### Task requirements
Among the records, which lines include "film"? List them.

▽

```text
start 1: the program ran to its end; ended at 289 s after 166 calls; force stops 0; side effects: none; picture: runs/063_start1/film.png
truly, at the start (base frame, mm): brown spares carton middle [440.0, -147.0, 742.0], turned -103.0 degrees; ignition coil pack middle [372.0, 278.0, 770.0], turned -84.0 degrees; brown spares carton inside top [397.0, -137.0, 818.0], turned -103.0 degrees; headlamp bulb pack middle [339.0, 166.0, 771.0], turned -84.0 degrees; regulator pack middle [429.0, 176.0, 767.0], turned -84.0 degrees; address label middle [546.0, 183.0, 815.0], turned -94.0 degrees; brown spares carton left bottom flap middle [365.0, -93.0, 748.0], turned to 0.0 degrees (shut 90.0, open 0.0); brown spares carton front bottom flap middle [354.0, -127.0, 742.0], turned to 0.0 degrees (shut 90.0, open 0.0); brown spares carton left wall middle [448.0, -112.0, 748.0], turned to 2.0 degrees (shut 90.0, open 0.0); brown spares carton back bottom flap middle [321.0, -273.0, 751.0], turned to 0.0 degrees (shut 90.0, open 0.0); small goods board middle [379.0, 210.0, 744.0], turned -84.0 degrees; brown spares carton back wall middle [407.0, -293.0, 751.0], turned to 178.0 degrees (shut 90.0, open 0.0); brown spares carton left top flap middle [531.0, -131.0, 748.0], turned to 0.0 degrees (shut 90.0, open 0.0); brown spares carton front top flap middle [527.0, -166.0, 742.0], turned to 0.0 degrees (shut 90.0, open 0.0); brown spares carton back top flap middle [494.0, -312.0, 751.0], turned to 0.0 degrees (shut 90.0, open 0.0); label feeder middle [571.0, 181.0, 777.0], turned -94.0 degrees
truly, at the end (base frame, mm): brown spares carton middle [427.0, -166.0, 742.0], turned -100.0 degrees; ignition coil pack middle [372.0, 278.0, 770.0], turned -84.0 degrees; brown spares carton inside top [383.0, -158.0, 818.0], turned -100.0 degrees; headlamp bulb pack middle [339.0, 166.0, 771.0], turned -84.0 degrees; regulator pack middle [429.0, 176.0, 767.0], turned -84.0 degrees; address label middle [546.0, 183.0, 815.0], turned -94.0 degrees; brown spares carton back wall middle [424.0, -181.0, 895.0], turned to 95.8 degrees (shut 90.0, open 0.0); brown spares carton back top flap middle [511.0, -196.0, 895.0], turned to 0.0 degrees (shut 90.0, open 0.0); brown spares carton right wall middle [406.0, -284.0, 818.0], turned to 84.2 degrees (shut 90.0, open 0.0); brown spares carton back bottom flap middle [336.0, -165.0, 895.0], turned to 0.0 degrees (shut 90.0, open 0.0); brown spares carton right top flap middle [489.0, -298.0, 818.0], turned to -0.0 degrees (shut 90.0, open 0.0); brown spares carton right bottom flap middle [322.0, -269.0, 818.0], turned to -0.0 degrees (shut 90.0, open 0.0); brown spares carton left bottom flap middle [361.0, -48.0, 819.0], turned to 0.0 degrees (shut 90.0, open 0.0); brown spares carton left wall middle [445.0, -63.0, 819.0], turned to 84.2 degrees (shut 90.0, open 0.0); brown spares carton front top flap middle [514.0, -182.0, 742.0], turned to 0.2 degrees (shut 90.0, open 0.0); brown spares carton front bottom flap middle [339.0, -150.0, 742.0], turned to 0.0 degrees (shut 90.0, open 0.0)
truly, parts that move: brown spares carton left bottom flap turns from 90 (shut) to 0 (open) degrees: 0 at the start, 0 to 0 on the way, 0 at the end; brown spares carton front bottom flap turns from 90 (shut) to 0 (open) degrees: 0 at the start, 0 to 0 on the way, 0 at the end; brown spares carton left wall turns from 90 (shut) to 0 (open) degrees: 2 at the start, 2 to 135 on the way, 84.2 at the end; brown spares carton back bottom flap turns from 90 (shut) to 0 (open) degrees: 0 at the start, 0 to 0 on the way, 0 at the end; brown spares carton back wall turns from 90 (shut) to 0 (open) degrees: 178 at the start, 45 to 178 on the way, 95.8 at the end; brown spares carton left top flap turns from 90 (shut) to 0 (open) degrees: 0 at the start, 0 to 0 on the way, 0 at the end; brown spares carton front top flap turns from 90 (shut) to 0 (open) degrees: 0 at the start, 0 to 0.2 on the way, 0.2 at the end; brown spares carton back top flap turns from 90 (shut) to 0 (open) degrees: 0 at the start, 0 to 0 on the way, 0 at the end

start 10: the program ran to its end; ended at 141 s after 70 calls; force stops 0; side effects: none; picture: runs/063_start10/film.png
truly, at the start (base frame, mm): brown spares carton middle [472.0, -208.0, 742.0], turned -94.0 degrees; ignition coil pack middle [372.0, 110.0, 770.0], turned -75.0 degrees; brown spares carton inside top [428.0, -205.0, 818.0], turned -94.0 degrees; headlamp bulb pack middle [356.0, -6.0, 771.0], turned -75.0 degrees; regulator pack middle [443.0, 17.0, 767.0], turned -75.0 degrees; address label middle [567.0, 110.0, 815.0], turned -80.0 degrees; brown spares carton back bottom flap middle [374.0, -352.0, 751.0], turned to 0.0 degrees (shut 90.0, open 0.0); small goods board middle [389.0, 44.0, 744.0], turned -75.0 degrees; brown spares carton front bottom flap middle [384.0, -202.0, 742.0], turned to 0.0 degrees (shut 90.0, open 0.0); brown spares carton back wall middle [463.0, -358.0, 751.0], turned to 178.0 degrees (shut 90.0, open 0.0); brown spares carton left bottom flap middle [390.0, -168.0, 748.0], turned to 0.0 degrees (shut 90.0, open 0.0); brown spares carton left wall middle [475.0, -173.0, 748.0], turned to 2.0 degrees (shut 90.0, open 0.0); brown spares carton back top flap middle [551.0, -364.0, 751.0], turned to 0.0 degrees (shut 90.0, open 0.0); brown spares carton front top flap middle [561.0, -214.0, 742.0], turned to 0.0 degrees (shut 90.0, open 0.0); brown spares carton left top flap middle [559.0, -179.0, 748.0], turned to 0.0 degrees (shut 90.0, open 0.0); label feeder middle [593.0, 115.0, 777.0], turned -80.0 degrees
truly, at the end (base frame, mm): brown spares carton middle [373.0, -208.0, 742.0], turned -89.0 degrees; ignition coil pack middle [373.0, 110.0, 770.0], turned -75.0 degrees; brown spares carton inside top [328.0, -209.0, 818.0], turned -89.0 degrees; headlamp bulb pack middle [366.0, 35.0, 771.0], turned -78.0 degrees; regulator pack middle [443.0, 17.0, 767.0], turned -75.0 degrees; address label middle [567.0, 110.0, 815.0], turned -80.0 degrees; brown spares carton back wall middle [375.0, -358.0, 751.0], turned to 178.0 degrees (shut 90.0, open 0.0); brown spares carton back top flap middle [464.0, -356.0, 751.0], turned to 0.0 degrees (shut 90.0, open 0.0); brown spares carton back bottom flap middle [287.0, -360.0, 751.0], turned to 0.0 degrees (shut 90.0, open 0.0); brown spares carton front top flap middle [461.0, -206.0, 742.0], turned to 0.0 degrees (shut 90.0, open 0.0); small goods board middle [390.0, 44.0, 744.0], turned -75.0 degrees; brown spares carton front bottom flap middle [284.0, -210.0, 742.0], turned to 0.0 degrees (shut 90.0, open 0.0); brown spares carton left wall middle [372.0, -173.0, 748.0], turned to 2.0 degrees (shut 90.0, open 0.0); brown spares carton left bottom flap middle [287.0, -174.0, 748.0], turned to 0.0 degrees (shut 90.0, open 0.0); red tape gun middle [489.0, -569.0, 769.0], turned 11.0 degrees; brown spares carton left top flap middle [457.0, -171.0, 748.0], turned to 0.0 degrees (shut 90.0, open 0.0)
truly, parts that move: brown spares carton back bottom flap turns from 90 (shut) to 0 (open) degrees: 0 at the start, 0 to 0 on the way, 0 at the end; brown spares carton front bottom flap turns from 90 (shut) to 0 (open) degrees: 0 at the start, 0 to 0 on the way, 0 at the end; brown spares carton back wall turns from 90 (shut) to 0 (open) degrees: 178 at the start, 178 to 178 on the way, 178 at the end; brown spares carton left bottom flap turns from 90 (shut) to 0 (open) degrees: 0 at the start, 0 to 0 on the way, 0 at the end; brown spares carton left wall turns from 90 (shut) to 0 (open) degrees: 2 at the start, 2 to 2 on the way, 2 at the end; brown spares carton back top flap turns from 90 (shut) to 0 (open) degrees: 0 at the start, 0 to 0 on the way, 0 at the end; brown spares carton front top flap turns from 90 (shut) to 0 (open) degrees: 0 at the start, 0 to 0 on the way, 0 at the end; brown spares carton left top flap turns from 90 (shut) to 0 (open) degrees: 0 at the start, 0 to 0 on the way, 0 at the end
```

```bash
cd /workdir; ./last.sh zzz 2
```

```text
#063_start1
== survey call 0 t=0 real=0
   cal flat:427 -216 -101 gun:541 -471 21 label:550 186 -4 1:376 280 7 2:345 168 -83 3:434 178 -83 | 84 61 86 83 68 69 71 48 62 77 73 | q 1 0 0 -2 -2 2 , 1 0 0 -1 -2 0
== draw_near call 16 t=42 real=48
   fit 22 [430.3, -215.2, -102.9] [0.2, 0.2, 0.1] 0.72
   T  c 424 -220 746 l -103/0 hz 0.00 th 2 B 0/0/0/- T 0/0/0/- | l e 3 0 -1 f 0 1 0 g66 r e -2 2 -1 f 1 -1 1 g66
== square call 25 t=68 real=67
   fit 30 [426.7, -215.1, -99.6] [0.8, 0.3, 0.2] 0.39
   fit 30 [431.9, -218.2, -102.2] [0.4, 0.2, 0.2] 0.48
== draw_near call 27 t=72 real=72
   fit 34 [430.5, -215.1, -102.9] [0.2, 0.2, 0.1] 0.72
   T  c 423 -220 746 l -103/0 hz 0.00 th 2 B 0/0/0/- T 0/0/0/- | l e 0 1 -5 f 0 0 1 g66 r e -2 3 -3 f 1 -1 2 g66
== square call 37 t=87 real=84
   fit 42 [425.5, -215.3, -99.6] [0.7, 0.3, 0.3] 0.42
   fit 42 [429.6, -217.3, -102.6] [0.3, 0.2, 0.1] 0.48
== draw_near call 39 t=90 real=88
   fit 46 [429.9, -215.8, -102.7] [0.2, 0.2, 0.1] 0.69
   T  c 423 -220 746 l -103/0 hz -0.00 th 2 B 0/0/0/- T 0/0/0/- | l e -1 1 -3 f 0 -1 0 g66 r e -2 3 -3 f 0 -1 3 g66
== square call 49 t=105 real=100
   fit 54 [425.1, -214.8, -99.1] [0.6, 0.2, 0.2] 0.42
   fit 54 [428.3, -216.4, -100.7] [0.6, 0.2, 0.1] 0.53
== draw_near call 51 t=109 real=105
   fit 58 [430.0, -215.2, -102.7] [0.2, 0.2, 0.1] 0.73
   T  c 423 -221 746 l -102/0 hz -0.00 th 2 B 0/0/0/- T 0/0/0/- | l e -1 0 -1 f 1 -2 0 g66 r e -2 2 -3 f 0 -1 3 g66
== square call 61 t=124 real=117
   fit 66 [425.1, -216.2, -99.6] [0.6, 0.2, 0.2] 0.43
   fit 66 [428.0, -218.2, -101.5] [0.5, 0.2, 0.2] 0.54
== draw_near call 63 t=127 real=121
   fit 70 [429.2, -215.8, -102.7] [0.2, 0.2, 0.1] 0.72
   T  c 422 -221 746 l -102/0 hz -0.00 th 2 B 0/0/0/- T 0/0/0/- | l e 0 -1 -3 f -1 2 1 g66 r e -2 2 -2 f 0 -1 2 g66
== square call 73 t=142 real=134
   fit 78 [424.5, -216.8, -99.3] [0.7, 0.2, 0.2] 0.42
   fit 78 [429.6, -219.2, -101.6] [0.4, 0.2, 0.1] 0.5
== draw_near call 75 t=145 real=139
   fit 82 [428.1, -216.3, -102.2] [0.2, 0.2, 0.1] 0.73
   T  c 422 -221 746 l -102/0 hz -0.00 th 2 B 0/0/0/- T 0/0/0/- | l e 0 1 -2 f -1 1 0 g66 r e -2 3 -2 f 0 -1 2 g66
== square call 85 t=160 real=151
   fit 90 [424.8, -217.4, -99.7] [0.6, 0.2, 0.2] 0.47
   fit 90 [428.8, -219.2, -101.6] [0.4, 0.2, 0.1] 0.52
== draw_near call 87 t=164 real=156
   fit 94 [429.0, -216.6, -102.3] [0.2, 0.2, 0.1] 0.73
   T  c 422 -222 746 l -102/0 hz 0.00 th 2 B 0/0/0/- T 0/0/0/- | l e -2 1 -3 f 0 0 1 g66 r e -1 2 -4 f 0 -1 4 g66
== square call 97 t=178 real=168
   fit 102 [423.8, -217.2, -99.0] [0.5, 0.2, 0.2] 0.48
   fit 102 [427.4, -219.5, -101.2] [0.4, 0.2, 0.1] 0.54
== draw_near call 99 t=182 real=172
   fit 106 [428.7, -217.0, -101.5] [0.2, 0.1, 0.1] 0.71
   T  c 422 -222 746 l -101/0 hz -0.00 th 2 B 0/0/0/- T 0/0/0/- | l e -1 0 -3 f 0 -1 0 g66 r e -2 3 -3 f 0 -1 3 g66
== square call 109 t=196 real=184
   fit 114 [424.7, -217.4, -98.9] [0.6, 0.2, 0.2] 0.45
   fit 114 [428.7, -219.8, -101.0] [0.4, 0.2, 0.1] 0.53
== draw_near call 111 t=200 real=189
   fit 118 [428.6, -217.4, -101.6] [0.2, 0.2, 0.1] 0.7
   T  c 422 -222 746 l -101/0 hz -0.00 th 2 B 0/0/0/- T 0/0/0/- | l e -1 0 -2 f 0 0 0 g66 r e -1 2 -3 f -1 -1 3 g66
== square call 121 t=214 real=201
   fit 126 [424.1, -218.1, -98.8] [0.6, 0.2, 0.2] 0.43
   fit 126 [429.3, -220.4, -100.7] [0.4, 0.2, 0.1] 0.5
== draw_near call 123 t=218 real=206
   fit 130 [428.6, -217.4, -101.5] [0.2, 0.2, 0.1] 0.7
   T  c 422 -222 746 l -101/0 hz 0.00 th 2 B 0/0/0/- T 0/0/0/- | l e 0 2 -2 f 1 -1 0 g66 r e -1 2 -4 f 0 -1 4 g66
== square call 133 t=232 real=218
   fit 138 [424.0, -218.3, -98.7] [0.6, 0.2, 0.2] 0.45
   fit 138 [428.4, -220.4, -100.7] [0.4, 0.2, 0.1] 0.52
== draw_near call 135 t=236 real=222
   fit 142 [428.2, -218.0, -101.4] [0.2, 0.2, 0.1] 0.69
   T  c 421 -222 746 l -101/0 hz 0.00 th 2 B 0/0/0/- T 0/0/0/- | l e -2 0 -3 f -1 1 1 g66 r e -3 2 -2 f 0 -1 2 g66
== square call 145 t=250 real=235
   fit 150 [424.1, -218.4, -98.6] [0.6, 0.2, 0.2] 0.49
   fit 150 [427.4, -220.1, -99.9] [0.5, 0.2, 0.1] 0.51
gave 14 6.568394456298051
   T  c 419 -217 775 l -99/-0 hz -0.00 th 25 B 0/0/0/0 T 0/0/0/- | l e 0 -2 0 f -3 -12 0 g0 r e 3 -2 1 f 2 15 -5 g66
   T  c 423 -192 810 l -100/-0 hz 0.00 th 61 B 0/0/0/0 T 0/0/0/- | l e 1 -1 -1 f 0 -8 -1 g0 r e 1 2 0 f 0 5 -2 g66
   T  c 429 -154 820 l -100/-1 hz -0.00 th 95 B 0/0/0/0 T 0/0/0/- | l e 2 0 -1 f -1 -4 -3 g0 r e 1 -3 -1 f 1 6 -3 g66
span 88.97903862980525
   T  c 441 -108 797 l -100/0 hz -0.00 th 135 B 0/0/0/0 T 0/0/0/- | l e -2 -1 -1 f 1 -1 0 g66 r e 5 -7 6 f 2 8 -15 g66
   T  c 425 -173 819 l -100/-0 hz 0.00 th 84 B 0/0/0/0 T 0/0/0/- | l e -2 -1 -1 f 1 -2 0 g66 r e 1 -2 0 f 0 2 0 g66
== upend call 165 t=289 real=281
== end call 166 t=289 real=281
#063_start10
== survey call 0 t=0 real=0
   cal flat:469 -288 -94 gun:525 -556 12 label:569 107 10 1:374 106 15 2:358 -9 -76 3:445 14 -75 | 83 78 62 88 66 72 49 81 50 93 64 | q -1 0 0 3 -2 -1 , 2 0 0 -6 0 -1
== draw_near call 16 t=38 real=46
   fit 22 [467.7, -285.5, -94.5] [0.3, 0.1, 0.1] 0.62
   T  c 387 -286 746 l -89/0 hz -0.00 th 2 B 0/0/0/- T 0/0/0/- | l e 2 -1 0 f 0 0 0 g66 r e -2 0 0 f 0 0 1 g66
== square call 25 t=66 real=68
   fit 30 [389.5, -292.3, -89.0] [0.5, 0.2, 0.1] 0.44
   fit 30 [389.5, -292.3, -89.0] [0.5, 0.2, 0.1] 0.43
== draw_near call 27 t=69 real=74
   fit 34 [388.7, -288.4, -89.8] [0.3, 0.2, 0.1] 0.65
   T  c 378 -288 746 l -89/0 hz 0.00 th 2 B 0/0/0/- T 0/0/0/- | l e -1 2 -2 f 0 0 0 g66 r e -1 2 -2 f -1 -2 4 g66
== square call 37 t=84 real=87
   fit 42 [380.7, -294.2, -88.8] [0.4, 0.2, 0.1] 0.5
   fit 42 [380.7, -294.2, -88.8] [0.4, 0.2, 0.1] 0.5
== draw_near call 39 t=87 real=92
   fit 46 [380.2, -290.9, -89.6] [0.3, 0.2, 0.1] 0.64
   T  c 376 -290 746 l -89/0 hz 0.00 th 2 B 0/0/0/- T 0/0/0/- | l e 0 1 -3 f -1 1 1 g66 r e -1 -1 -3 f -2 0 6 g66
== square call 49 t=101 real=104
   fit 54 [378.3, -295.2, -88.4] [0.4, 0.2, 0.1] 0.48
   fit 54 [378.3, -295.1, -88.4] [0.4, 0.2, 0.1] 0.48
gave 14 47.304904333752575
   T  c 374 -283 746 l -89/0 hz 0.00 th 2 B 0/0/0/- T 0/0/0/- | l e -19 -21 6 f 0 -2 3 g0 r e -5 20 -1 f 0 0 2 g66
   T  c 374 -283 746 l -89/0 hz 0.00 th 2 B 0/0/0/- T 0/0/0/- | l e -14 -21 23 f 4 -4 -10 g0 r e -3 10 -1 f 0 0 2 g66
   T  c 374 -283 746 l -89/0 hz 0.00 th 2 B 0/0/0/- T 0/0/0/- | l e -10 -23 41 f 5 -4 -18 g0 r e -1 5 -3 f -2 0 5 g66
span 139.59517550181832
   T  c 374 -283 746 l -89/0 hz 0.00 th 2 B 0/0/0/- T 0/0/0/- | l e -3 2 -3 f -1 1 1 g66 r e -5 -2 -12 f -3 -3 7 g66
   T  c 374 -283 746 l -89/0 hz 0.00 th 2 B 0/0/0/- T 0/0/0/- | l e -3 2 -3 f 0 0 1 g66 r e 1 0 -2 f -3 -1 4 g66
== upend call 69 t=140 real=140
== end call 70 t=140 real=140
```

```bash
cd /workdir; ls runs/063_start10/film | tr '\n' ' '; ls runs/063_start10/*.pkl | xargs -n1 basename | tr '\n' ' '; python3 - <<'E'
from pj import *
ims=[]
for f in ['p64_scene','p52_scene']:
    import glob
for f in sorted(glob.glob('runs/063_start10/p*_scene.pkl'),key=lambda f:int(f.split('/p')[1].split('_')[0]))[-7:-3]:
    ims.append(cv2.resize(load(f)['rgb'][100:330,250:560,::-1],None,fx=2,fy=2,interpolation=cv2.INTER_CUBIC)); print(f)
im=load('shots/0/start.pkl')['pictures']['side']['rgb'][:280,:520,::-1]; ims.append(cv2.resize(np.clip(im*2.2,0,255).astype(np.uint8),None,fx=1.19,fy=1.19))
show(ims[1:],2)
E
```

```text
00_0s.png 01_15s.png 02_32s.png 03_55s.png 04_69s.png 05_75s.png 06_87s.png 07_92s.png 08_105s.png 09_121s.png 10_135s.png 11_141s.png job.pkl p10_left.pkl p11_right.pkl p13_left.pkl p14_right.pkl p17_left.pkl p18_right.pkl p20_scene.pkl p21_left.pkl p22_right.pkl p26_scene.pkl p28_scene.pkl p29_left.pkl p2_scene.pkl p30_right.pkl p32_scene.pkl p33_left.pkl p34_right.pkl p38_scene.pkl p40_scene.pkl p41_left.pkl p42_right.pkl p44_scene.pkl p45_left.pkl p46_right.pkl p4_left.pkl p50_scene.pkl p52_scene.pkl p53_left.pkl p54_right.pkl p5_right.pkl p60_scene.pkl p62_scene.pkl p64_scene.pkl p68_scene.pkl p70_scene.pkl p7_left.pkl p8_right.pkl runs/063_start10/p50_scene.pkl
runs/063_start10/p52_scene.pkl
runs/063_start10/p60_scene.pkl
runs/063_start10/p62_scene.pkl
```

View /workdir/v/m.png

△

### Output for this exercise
start 1: the program ran to its end; ended at 289 s after 166 calls; force stops 0; side effects: none; picture: runs/063_start1/film.png
start 10: the program ran to its end; ended at 141 s after 70 calls; force stops 0; side effects: none; picture: runs/063_start10/film.png
cd /workdir; ls runs/063_start10/film | tr '\n' ' '; ls runs/063_start10/*.pkl | xargs -n1 basename | tr '\n' ' '; python3 - <<'E'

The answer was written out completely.